In the late 19th century, a number of Yorkshire Terriers were brought from England to Australia – particularly, to Victoria and New South Wales. Some of these Yorkshire Terrier dogs were crossed with the larger, working Australian Terrier bitches in an attempt to improve their blue-and-tan coats. Some of the offspring of these crosses were initially shown as Australian Terriers, while others were exhibited either as Yorkies or Silkies. Some authorities think that the Dandie Dinmont Terrier, Skye Terrier and/or Cairn Terrier may also have a place in the Silky Terrier’s ancestry. Eventually, the Silky Terrier bred true to type and was recognized as a distinct breed in New South Wales in 1906, and in Victoria in 1909. There were some discrepancies between these two standards, particularly with regard to weight and ear type. A revised standard was adopted in 1926 in an effort to standardize the breed, and legislation was introduced in 1932 by the Kennel Control Council of Victoria to prevent further cross breedings between the Yorkshire, Australian and the then-called Sydney Silky Terriers.

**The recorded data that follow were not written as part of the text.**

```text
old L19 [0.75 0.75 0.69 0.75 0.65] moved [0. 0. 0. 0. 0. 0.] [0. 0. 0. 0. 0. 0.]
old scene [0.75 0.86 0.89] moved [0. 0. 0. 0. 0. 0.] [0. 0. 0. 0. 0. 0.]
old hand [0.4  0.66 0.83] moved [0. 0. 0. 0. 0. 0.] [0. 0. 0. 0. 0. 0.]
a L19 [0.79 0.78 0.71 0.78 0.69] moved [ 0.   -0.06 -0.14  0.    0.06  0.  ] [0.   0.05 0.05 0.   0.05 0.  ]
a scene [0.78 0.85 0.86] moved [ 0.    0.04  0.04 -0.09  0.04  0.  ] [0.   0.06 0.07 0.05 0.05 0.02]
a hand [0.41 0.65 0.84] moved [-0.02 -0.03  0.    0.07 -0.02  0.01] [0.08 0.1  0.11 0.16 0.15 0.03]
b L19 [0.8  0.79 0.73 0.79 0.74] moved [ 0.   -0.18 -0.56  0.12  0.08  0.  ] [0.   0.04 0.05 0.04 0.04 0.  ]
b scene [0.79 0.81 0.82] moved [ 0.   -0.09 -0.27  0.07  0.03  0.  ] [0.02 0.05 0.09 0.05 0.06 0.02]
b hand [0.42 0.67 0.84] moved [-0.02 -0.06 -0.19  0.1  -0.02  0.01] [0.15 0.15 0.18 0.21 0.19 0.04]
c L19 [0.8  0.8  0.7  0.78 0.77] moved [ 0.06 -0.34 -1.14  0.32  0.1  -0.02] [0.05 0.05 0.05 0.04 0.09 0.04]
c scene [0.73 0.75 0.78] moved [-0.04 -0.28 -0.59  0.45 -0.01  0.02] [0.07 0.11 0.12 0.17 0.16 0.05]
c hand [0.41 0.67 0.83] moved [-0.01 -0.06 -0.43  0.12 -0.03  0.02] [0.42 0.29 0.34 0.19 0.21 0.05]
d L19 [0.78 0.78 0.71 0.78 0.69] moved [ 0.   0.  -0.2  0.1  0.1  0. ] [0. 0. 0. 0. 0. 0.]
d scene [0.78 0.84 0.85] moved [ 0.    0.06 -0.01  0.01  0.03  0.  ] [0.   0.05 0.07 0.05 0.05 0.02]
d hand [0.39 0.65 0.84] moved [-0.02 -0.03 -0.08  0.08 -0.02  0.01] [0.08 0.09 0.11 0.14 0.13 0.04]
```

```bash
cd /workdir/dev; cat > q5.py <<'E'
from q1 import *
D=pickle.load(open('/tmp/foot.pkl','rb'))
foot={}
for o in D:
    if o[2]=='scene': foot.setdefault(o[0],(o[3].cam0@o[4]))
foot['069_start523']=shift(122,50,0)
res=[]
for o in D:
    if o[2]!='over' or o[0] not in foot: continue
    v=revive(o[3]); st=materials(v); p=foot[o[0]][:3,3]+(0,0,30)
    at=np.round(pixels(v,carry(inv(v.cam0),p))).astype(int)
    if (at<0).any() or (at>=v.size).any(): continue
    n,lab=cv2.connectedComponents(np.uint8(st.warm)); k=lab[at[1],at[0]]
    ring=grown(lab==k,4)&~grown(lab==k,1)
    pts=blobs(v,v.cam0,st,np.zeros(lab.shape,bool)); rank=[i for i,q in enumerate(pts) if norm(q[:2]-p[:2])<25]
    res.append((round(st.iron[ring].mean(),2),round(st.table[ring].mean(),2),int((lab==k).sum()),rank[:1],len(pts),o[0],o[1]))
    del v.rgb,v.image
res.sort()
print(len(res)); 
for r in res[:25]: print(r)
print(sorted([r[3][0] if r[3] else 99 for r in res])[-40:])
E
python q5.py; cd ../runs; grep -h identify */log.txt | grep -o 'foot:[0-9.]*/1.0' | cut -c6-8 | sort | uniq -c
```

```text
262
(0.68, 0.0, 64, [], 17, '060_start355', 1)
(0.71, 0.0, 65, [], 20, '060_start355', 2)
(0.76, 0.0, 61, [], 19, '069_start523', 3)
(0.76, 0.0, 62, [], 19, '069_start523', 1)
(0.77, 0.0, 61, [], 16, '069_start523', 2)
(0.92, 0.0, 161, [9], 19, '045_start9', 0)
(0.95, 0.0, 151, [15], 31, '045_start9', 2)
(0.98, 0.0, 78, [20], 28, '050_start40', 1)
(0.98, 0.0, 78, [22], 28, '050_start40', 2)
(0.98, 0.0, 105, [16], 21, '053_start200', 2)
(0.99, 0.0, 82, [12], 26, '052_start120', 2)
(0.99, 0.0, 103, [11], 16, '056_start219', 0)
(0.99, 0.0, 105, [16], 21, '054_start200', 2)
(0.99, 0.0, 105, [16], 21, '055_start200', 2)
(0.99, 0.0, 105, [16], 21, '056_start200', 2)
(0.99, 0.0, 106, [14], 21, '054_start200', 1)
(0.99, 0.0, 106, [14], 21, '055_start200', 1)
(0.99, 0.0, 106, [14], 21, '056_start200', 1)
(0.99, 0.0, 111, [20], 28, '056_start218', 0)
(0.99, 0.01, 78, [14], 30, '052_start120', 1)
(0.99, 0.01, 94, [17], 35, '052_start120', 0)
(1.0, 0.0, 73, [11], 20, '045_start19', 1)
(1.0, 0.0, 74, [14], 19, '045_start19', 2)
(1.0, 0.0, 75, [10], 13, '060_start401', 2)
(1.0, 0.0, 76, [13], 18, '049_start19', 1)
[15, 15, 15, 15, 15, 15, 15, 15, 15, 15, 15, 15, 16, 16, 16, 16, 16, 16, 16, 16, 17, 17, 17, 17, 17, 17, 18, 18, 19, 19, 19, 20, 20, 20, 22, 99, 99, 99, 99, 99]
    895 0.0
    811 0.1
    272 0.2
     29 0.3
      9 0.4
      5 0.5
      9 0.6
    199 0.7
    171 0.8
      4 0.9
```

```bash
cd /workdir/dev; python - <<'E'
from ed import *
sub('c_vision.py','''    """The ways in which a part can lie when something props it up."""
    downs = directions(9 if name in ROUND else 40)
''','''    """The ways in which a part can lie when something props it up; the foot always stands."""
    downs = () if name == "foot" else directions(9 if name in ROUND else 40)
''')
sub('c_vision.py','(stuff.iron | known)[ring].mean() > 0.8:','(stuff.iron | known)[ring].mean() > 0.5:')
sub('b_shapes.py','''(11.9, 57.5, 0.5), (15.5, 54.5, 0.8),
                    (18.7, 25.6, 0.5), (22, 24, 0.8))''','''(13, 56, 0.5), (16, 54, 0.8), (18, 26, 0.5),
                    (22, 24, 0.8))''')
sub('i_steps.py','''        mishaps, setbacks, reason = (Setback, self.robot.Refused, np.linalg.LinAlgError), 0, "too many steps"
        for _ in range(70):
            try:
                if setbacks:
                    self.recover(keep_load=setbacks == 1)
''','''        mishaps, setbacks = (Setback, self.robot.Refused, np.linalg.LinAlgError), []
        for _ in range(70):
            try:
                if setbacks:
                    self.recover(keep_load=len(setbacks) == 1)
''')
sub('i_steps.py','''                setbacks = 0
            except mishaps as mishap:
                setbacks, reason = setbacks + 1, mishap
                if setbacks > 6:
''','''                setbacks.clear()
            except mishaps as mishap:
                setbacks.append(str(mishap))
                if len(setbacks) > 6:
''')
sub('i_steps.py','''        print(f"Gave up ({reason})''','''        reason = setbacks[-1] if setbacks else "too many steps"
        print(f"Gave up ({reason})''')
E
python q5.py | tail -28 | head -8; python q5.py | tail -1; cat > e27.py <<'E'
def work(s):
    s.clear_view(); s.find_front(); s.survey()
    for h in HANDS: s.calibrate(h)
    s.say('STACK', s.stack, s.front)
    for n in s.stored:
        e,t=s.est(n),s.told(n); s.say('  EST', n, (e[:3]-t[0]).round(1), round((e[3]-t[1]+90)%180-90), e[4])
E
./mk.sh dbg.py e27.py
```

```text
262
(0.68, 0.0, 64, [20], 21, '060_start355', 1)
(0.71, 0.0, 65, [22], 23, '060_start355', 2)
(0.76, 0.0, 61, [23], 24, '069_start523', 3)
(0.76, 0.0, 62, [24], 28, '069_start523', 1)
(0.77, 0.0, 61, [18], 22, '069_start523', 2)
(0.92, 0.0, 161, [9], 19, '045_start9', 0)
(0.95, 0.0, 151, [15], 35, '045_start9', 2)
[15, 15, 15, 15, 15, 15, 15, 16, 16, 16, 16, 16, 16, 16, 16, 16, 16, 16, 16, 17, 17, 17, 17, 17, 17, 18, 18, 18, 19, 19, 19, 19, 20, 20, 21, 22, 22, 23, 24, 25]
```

In 1955, the Sydney Silky’s name was officially changed to the Australian Silky Terrier. In 1958, the Australian National Kennel Club was founded and recommended development of a national standard for the Australian Silky Terrier. That happened in March of 1959, and the national Australian standard narrowed approved weights for the Silky to “ideally from eight to ten pounds.” The previous standards had varied from 6 to 12 pounds, with one even allowing a variety below 6 pounds.

Silky Terriers made their way to the United States with American servicemen and women returning from Australia after World War II. The Sydney Silky Terrier Club of America held its first meeting in March of 1955. Shortly thereafter, it was renamed as the Silky Terrier Club of America. The Silky was accepted by the American Kennel Club in 1959, as a member of the Toy Group. The breed was not recognized in England until a breed club was developed there in 1979. Today’s Silky is an energetic, intelligent, fun-loving companion that thrives on attention from his owner and is a terrific urban pet. It also makes a great watchdog and will vigorously announce the arrival of any visitors, welcome or not.


The average life span of the Silky Terrier is 12 to 15 years. Breed health concerns may include allergies, collapsing trachea; diabetes, elbow dysplasia, epilepsy, intervertebral disk disease, Legg-Calve-Perthes disease, malassezia dermatitis, short hair syndrome of Silky breeds, cataracts, cystine urolithiasis, refractory corneal ulceration and patellar luxation.